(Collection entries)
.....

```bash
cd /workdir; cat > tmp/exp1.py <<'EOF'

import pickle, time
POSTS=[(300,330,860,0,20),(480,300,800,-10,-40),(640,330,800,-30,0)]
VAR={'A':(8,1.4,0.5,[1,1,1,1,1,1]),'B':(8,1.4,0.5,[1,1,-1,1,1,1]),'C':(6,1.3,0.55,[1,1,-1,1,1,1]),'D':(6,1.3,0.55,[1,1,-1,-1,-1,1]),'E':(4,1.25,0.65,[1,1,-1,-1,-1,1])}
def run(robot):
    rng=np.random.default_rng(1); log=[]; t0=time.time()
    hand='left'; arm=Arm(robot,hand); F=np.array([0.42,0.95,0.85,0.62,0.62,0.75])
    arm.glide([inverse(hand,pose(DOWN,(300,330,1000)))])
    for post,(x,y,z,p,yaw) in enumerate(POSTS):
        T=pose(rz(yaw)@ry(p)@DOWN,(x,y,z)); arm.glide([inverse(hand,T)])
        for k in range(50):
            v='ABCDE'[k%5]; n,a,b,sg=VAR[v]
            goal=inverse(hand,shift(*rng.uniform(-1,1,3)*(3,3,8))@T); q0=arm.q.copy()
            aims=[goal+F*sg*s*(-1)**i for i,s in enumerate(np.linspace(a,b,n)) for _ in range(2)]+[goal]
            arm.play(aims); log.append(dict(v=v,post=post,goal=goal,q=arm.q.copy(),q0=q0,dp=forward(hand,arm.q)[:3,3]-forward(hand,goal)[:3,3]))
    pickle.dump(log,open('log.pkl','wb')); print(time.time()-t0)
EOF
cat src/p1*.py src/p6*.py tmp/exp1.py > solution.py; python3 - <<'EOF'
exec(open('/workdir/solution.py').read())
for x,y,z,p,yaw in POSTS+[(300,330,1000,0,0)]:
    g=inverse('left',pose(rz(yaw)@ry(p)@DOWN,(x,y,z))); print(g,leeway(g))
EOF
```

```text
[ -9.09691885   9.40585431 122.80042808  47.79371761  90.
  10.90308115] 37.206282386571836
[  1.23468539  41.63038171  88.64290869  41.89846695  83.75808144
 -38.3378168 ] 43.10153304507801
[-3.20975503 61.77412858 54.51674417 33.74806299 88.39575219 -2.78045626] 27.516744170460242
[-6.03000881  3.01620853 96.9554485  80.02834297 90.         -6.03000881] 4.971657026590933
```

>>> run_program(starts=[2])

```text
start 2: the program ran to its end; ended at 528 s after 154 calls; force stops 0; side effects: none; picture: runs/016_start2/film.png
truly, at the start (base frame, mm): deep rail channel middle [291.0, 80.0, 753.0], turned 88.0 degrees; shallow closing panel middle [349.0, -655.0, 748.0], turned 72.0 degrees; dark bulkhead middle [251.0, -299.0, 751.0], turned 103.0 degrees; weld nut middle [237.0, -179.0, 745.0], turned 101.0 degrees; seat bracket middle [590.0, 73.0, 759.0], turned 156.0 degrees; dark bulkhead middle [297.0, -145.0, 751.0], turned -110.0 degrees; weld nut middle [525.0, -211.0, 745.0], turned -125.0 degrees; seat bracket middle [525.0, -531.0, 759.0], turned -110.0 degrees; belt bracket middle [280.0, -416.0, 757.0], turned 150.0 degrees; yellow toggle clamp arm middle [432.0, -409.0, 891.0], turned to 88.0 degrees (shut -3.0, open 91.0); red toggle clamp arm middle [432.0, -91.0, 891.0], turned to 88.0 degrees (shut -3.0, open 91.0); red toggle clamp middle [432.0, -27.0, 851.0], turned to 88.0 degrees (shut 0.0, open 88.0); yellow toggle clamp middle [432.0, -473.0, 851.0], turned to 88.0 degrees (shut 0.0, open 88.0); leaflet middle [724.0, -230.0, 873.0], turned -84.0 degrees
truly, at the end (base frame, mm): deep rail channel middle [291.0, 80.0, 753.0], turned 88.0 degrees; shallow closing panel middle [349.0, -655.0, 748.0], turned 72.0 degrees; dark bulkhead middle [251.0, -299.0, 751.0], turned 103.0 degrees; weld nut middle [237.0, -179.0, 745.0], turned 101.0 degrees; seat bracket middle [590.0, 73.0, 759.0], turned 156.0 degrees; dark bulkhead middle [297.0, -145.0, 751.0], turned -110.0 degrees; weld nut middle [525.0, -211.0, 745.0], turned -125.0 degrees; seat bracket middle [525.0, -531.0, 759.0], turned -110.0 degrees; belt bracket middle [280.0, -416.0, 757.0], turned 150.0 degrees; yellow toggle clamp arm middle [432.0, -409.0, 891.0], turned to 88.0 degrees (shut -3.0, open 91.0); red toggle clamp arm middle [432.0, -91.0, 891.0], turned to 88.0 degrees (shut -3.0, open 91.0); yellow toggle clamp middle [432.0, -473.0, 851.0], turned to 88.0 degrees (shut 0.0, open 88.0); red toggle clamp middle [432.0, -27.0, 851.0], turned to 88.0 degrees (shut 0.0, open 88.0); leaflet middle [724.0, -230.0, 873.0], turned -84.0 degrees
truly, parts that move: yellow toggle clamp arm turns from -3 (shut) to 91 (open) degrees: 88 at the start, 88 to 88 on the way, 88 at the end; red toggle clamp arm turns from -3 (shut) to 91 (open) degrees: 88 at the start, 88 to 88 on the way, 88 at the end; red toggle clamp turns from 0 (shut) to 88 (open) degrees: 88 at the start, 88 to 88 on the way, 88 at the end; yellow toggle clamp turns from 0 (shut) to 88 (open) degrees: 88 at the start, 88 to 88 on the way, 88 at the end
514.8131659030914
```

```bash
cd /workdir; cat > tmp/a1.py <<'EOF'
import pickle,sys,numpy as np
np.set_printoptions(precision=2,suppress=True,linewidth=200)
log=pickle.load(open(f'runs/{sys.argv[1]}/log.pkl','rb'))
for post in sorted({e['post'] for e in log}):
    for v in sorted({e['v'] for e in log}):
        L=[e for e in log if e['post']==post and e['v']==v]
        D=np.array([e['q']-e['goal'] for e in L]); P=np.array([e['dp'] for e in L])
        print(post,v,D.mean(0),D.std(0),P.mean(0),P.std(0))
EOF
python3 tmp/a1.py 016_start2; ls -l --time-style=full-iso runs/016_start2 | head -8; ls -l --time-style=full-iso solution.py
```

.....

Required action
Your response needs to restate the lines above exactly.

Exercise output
```bash
cd /workdir; cat > tmp/exp1.py <<'EOF'

import pickle, time
POSTS=[(300,330,860,0,20),(480,300,800,-10,-40),(640,330,800,-30,0)]
VAR={'A':(8,1.4,0.5,[1,1,1,1,1,1]),'B':(8,1.4,0.5,[1,1,-1,1,1,1]),'C':(6,1.3,0.55,[1,1,-1,1,1,1]),'D':(6,1.3,0.55,[1,1,-1,-1,-1,1]),'E':(4,1.25,0.65,[1,1,-1,-1,-1,1])}
def run(robot):
    rng=np.random.default_rng(1); log=[]; t0=time.time()
    hand='left'; arm=Arm(robot,hand); F=np.array([0.42,0.95,0.85,0.62,0.62,0.75])
    arm.glide([inverse(hand,pose(DOWN,(300,330,1000)))])
    for post,(x,y,z,p,yaw) in enumerate(POSTS):
        T=pose(rz(yaw)@ry(p)@DOWN,(x,y,z)); arm.glide([inverse(hand,T)])
        for k in range(50):
            v='ABCDE'[k%5]; n,a,b,sg=VAR[v]
            goal=inverse(hand,shift(*rng.uniform(-1,1,3)*(3,3,8))@T); q0=arm.q.copy()
            aims=[goal+F*sg*s*(-1)**i for i,s in enumerate(np.linspace(a,b,n)) for _ in range(2)]+[goal]
            arm.play(aims); log.append(dict(v=v,post=post,goal=goal,q=arm.q.copy(),q0=q0,dp=forward(hand,arm.q)[:3,3]-forward(hand,goal)[:3,3]))
    pickle.dump(log,open('log.pkl','wb')); print(time.time()-t0)
EOF
cat src/p1*.py src/p6*.py tmp/exp1.py > solution.py; python3 - <<'EOF'
exec(open('/workdir/solution.py').read())
for x,y,z,p,yaw in POSTS+[(300,330,1000,0,0)]:
    g=inverse('left',pose(rz(yaw)@ry(p)@DOWN,(x,y,z))); print(g,leeway(g))
EOF
```

```text
[ -9.09691885   9.40585431 122.80042808  47.79371761  90.
  10.90308115] 37.206282386571836
[  1.23468539  41.63038171  88.64290869  41.89846695  83.75808144
 -38.3378168 ] 43.10153304507801
[-3.20975503 61.77412858 54.51674417 33.74806299 88.39575219 -2.78045626] 27.516744170460242
[-6.03000881  3.01620853 96.9554485  80.02834297 90.         -6.03000881] 4.971657026590933
```

>>> run_program(starts=[2])

```text
start 2: the program ran to its end; ended at 528 s after 154 calls; force stops 0; side effects: none; picture: runs/016_start2/film.png
truly, at the start (base frame, mm): deep rail channel middle [291.0, 80.0, 753.0], turned 88.0 degrees; shallow closing panel middle [349.0, -655.0, 748.0], turned 72.0 degrees; dark bulkhead middle [251.0, -299.0, 751.0], turned 103.0 degrees; weld nut middle [237.0, -179.0, 745.0], turned 101.0 degrees; seat bracket middle [590.0, 73.0, 759.0], turned 156.0 degrees; dark bulkhead middle [297.0, -145.0, 751.0], turned -110.0 degrees; weld nut middle [525.0, -211.0, 745.0], turned -125.0 degrees; seat bracket middle [525.0, -531.0, 759.0], turned -110.0 degrees; belt bracket middle [280.0, -416.0, 757.0], turned 150.0 degrees; yellow toggle clamp arm middle [432.0, -409.0, 891.0], turned to 88.0 degrees (shut -3.0, open 91.0); red toggle clamp arm middle [432.0, -91.0, 891.0], turned to 88.0 degrees (shut -3.0, open 91.0); red toggle clamp middle [432.0, -27.0, 851.0], turned to 88.0 degrees (shut 0.0, open 88.0); yellow toggle clamp middle [432.0, -473.0, 851.0], turned to 88.0 degrees (shut 0.0, open 88.0); leaflet middle [724.0, -230.0, 873.0], turned -84.0 degrees
truly, at the end (base frame, mm): deep rail channel middle [291.0, 80.0, 753.0], turned 88.0 degrees; shallow closing panel middle [349.0, -655.0, 748.0], turned 72.0 degrees; dark bulkhead middle [251.0, -299.0, 751.0], turned 103.0 degrees; weld nut middle [237.0, -179.0, 745.0], turned 101.0 degrees; seat bracket middle [590.0, 73.0, 759.0], turned 156.0 degrees; dark bulkhead middle [297.0, -145.0, 751.0], turned -110.0 degrees; weld nut middle [525.0, -211.0, 745.0], turned -125.0 degrees; seat bracket middle [525.0, -531.0, 759.0], turned -110.0 degrees; belt bracket middle [280.0, -416.0, 757.0], turned 150.0 degrees; yellow toggle clamp arm middle [432.0, -409.0, 891.0], turned to 88.0 degrees (shut -3.0, open 91.0); red toggle clamp arm middle [432.0, -91.0, 891.0], turned to 88.0 degrees (shut -3.0, open 91.0); yellow toggle clamp middle [432.0, -473.0, 851.0], turned to 88.0 degrees (shut 0.0, open 88.0); red toggle clamp middle [432.0, -27.0, 851.0], turned to 88.0 degrees (shut 0.0, open 88.0); leaflet middle [724.0, -230.0, 873.0], turned -84.0 degrees
truly, parts that move: yellow toggle clamp arm turns from -3 (shut) to 91 (open) degrees: 88 at the start, 88 to 88 on the way, 88 at the end; red toggle clamp arm turns from -3 (shut) to 91 (open) degrees: 88 at the start, 88 to 88 on the way, 88 at the end; red toggle clamp turns from 0 (shut) to 88 (open) degrees: 88 at the start, 88 to 88 on the way, 88 at the end; yellow toggle clamp turns from 0 (shut) to 88 (open) degrees: 88 at the start, 88 to 88 on the way, 88 at the end
514.8131659030914
```

```bash
cd /workdir; cat > tmp/a1.py <<'EOF'
import pickle,sys,numpy as np
np.set_printoptions(precision=2,suppress=True,linewidth=200)
log=pickle.load(open(f'runs/{sys.argv[1]}/log.pkl','rb'))
for post in sorted({e['post'] for e in log}):
    for v in sorted({e['v'] for e in log}):
        L=[e for e in log if e['post']==post and e['v']==v]
        D=np.array([e['q']-e['goal'] for e in L]); P=np.array([e['dp'] for e in L])
        print(post,v,D.mean(0),D.std(0),P.mean(0),P.std(0))
EOF
python3 tmp/a1.py 016_start2; ls -l --time-style=full-iso runs/016_start2 | head -8; ls -l --time-style=full-iso solution.py
```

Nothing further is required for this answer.